Descriptions were manually generated, including 40% incorrect ones to ensure informed responses. Results showed that for correct descriptions, 77.5% of respondents agreed, 10.0% were unsure, and 12.5% disagreed. For incorrect descriptions, 83.7% disagreed, 7.5% were unsure, and 8.8% agreed. These results affirm that the concepts encoded in FLINT’s learned attributes are understandable to humans.
6 Specialization of FLINT to post-hoc interpretability
FLINT primarily aims for interpretability by design, but the authors of the article propose that it can also be adapted to provide post-hoc interpretations when a classifier $\hat{f}$ is already available. Post-hoc interpretation learning, a special case of SLI, involves building an interpreter for $\hat{f}$ by minimizing a certain objective function. Specifically, Given a classifier $\hat{f} \in F$ and a training set $S$, the goal is to build an interpreter of $\hat{f}$ by solving: $$ \text{arg} \min_{g \in G_{f}} L_{int}(\hat{f}, g, S) $$ Where $g(x)=h(\Phi(\hat{f_I} (x)))$ for a given set of $I$ hidden layers and an attribute dictionnary of size $J$. The learning is performed the same as before but we only keep the parameters $\theta_\Psi$, $\theta_h$ and $\theta_d$. We fix $\theta_\hat{f}$ and remove $L_{pred}$ from the training loss $L$.

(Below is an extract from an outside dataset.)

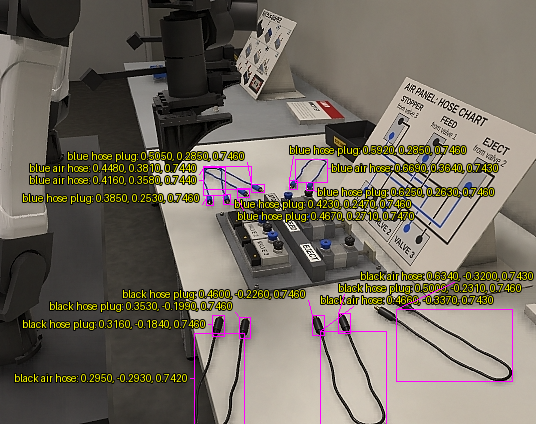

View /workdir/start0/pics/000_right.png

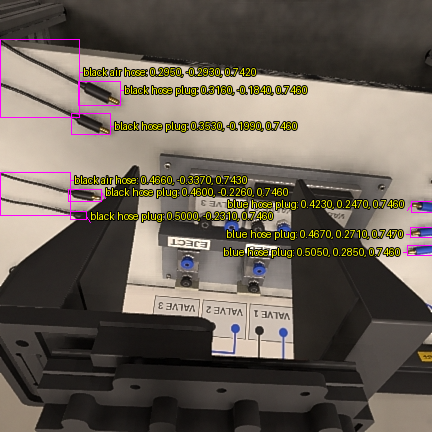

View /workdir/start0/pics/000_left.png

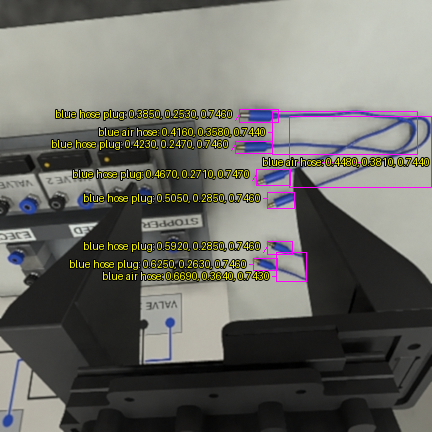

There are experimental results in the article and in the supplements that are not mentionned here that demonstrate the effectiveness of post-hoc interpretation within FLINT, showing that even without fine-tuning the internal layers of the classifier, meaningful interpretations can be generated with high fidelity.
7 Conclusion
In conclusion, FLINT offers a robust framework for enhancing the interpretability of machine learning models, particularly deep neural networks, in critical domains like healthcare, law, and defense. By jointly learning predictor and interpreter models, FLINT addresses the challenge of providing both global and local interpretations of model predictions. Through carefully designed loss functions, FLINT ensures fidelity to input and output, promotes concise and diverse interpretations, and facilitates the representation of intricate patterns associated with input data. Reproducing experiments on datasets such as CIFAR10 and QuickDRAW showcases FLINT’s effectiveness in providing interpretable insights into model predictions. Subjective evaluations affirm the understandability of FLINT’s learned attributes, reinforcing its potential for real-world applications. Moreover, FLINT’s adaptability for post-hoc interpretability underscores its versatility, enabling meaningful interpretations without extensive modification of the underlying classifier. Overall, FLINT emerges as a valuable tool for fostering transparency and trust in complex machine learning models, contributing to the development of interpretable AI systems across various domains.